Military Embedded Systems

The Ethernet bunny


June 24, 2008

Joe Pavlat

Editorial Director


While Ethernet is known for its ubiquity, it?s also gaining even more market traction as its 10 GbE version speeds things up.

The embedded computer industry, both civilian and military, follows the semiconductor roadmaps that chip manufacturers determine. In the past few years, a fundamental technology change has occurred. Traditional bit parallel buses, which have dominated for 25 years and are used in platform standards such as VME and CompactPCI, are slowly going away. They are being replaced with switched serial interconnects, sometimes called switched fabrics, which connect a source of data to a destination for that data instantly and temporarily through a switch. In order to keep the pin counts down, the data are transmitted serially at high data rates. Switched serial systems have many advantages, including higher transmission speeds than could ever be achieved over a parallel bus due to reduced capacitance. Also, the failure domain is small because one card cannot bring down the entire data bus, and this characteristic enables very robust and highly available systems to be designed and built.

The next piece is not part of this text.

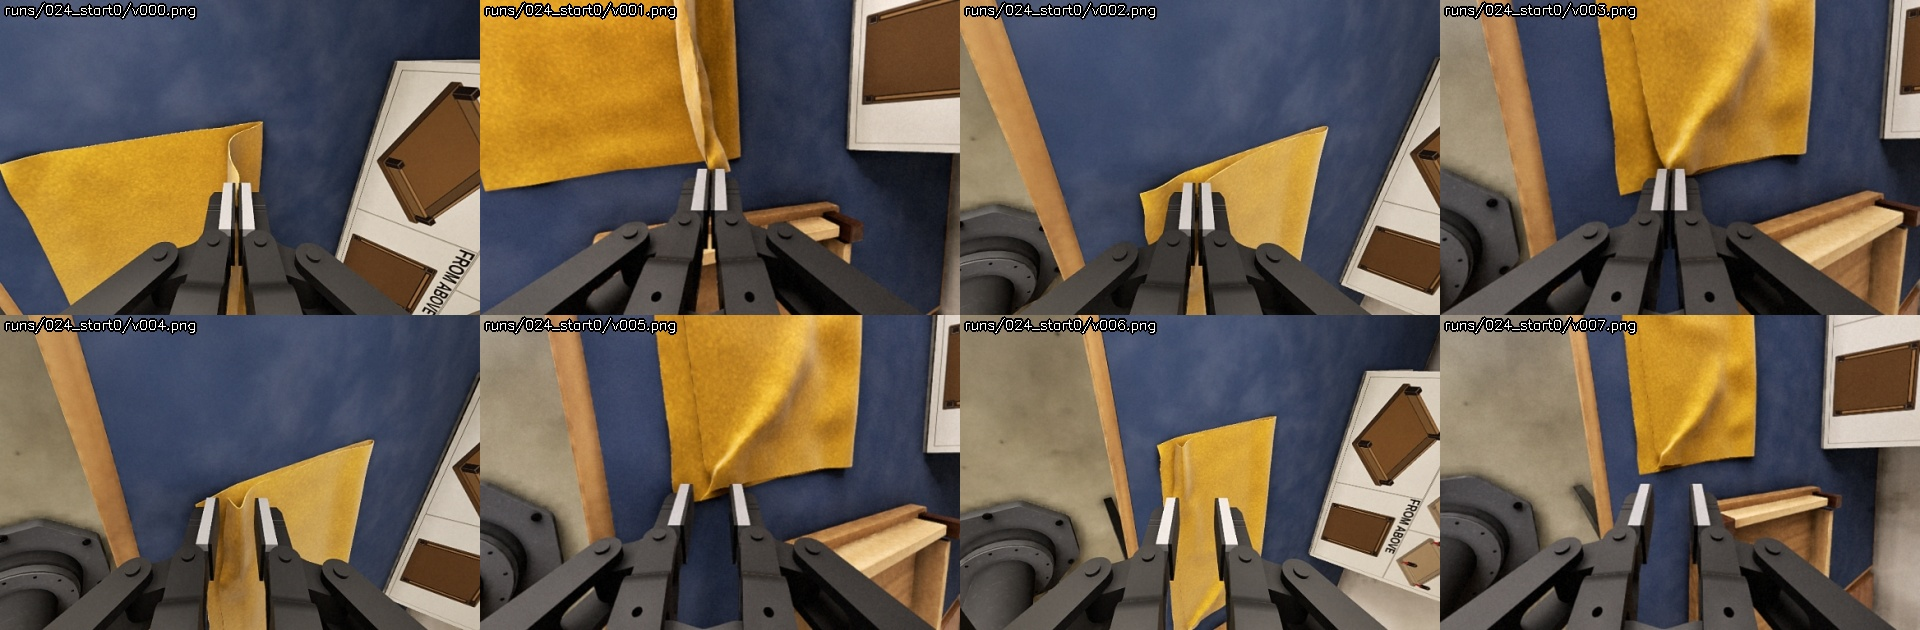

When this transition began a few years ago, a plethora of serial interconnect technologies was announced. The trade press and analyst communities then devoted a lot of ink to debating the "bus wars," attempting to determine the winners and losers. That has largely settled down. PCI Express, driven by Intel and widely adopted, has become the dominant chip-to-chip interconnect but is almost always confined to a board and does not generally go onto the backplane. There are some exceptions, including the CompactPCI Express standard, which added a PCI Express fabric to that backplane. Serial RapidIO has become the interconnect of choice for DSP manufacturers, providing some excellent low-latency properties. InfiniBand and Fibre Channel see limited use in storage networks but are not widely supported. Surprisingly, Ethernet has emerged as the clear winner.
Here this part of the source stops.